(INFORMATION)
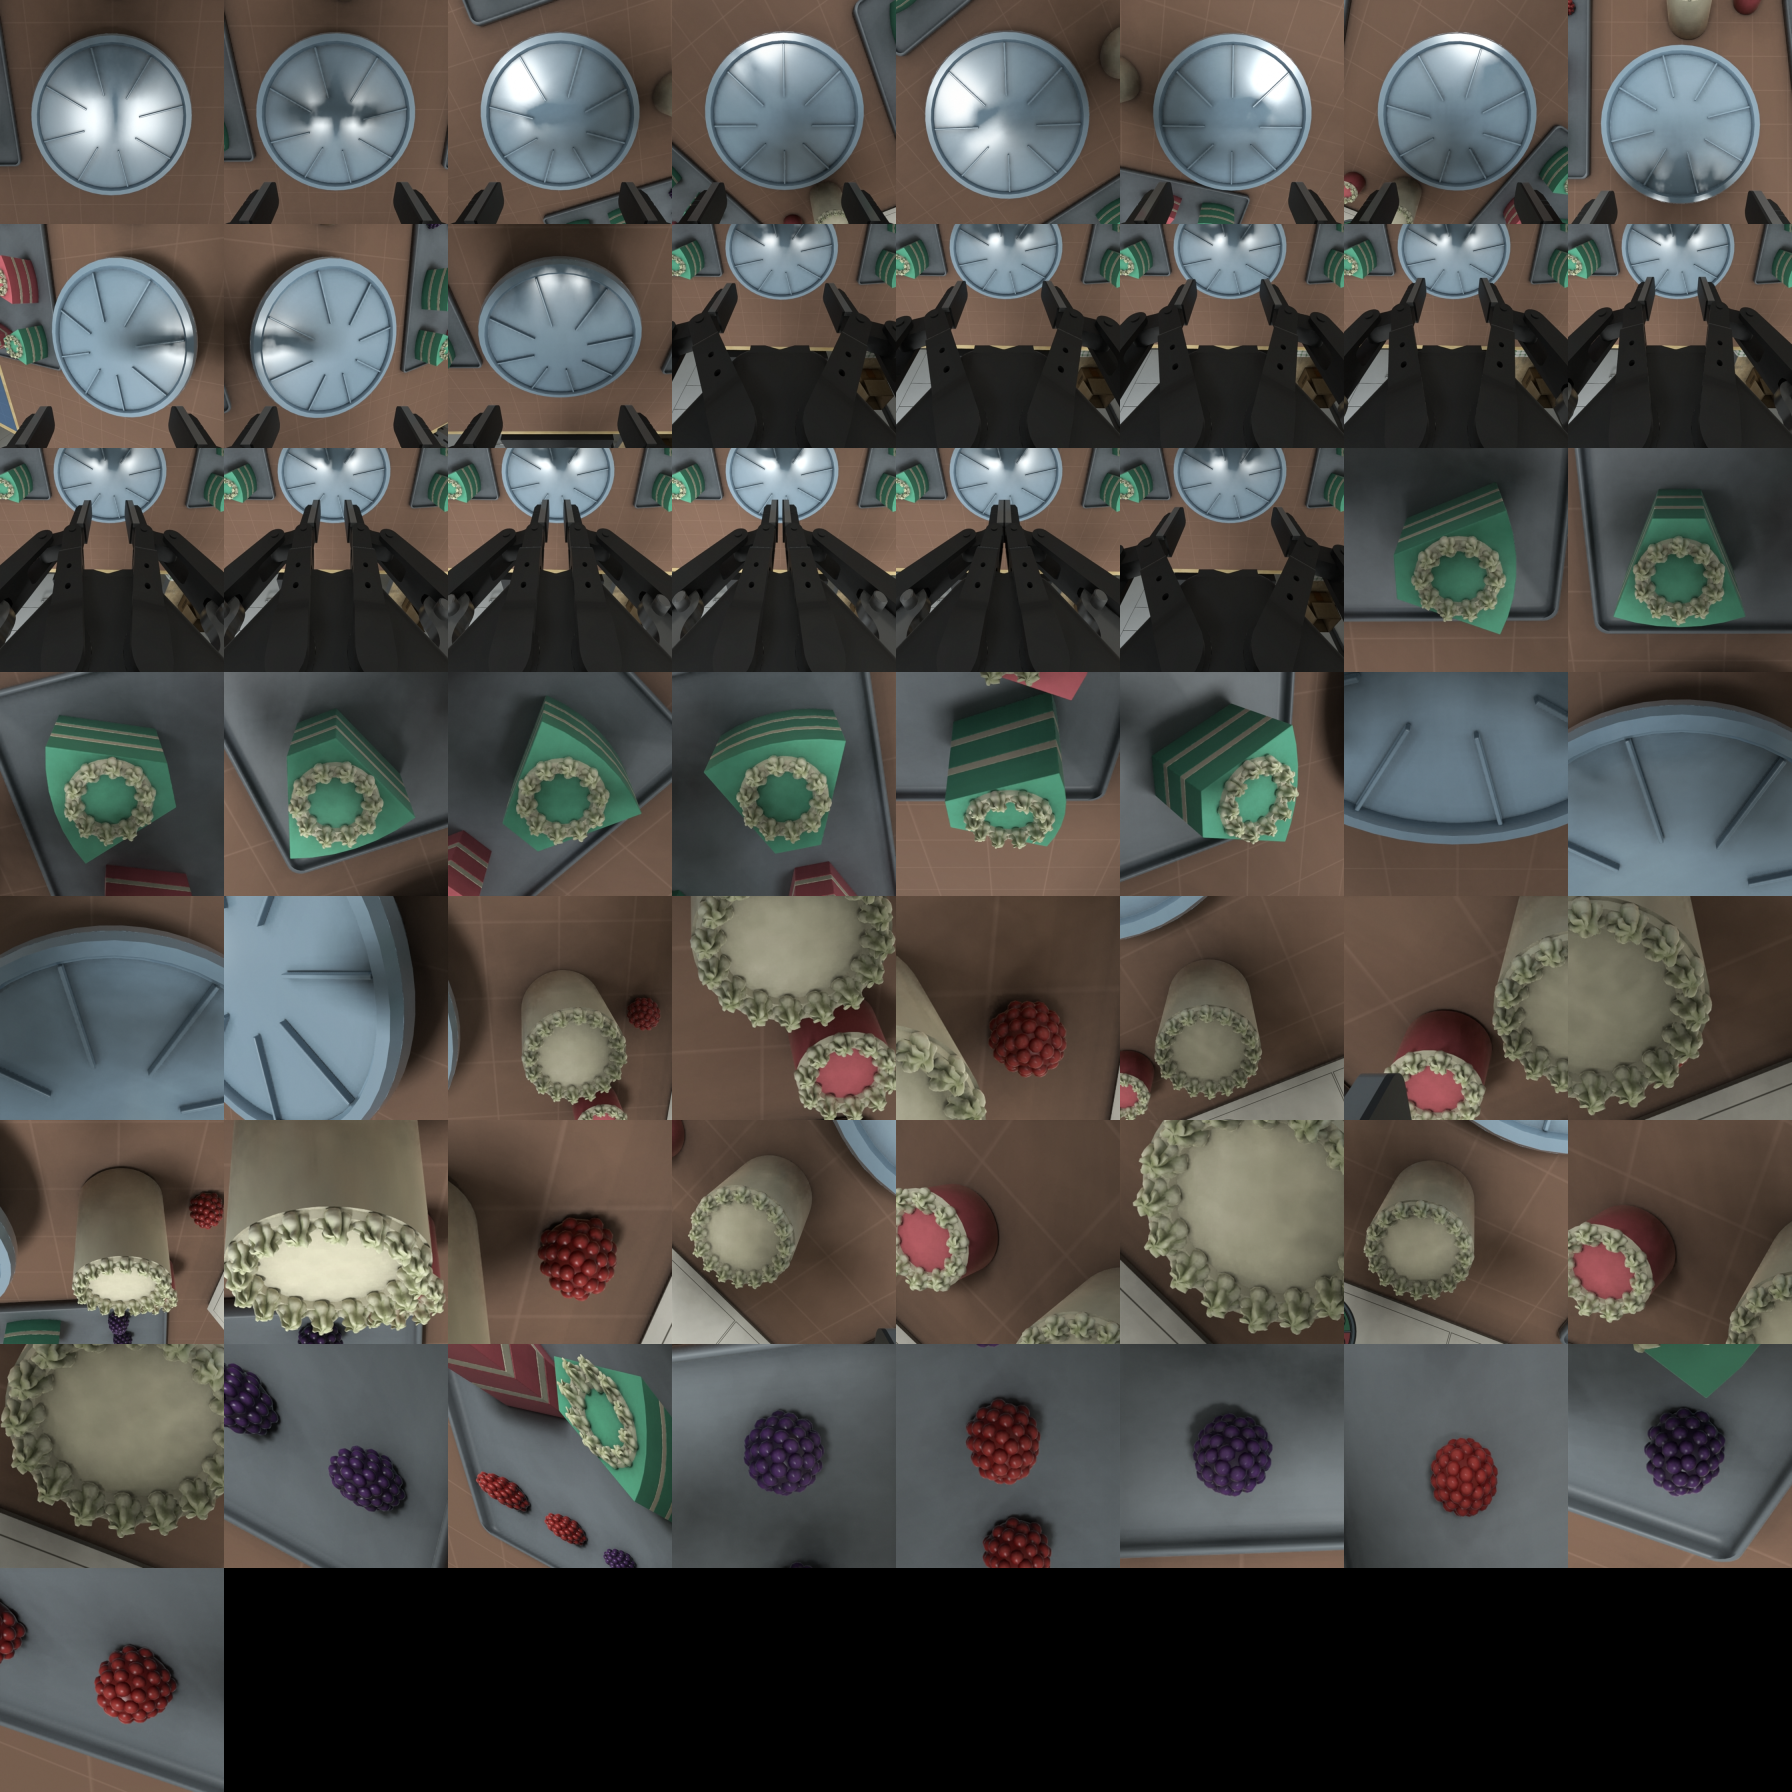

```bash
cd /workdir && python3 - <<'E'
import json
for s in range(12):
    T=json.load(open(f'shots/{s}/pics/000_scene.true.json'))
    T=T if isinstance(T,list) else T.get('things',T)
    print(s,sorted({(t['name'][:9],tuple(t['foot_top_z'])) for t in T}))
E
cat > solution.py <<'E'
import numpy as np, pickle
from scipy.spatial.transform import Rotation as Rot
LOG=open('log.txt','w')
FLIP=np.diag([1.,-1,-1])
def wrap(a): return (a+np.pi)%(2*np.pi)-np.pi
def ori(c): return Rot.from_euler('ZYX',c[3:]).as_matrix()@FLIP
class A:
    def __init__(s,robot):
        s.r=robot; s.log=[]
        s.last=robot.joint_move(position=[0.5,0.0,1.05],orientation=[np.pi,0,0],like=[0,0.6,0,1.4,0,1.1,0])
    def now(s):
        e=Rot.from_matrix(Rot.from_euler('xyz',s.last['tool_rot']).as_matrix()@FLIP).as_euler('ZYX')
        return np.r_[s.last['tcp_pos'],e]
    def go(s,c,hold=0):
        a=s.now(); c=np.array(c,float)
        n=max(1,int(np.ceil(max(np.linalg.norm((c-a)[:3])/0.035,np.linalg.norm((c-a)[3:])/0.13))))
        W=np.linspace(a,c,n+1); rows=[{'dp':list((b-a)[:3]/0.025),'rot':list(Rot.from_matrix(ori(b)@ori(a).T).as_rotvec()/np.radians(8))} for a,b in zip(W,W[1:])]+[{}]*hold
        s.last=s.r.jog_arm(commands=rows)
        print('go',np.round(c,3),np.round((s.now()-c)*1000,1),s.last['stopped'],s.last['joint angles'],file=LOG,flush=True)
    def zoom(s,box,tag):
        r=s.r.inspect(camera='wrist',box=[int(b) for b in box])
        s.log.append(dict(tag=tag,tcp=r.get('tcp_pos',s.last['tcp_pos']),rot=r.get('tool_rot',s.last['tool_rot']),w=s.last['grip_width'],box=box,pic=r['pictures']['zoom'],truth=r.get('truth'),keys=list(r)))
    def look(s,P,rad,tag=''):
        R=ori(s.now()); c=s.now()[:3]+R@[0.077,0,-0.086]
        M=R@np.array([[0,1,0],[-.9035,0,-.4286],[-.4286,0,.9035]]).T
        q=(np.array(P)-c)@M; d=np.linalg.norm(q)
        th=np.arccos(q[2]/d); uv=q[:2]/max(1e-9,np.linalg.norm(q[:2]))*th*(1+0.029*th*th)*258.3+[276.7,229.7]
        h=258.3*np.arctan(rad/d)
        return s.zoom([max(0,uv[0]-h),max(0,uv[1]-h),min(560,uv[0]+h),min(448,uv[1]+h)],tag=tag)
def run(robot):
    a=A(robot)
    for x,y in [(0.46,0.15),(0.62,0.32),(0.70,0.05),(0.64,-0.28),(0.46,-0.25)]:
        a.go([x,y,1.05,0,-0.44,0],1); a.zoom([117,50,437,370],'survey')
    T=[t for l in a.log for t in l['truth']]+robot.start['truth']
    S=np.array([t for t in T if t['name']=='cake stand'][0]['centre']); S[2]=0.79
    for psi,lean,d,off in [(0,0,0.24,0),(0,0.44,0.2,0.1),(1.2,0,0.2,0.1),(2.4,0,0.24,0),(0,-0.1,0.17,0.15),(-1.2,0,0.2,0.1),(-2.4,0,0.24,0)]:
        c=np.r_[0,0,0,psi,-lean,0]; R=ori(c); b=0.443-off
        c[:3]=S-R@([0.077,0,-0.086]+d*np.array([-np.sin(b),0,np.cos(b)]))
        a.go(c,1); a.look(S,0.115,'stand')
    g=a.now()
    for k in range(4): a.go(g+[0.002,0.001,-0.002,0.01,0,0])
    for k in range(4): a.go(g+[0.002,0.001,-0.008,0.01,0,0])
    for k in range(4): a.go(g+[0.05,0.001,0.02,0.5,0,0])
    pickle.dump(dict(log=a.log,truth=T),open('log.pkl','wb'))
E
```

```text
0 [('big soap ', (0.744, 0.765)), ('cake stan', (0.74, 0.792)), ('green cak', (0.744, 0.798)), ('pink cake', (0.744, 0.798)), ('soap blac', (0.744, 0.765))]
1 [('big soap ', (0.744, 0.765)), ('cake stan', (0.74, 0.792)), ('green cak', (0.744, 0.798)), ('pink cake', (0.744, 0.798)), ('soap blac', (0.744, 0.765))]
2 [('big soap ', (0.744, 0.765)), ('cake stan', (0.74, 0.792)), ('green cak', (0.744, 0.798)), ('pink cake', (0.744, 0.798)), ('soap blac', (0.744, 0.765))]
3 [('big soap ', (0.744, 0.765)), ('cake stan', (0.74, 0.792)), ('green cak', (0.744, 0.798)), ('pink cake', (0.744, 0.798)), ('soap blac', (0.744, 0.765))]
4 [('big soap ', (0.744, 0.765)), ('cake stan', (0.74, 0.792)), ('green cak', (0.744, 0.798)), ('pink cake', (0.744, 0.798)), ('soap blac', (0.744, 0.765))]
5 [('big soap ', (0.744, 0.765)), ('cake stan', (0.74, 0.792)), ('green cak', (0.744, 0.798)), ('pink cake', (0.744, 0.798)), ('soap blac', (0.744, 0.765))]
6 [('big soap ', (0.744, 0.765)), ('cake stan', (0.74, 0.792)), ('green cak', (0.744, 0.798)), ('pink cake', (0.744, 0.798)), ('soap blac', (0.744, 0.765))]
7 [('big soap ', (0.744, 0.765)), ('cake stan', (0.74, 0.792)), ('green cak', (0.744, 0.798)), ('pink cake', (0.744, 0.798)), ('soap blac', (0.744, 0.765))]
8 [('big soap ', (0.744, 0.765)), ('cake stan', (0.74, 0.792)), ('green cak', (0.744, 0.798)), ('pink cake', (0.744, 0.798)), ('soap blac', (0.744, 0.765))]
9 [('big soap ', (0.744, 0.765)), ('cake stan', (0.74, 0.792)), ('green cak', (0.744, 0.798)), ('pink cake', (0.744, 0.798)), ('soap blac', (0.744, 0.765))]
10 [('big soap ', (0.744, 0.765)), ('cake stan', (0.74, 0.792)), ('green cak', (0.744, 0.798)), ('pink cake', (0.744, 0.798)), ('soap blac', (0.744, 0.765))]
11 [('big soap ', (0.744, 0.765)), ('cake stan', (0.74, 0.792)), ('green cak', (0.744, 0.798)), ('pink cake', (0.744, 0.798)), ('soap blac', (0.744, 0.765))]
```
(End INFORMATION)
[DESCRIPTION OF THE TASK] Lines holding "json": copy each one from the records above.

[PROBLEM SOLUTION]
import json
    T=json.load(open(f'shots/{s}/pics/000_scene.true.json'))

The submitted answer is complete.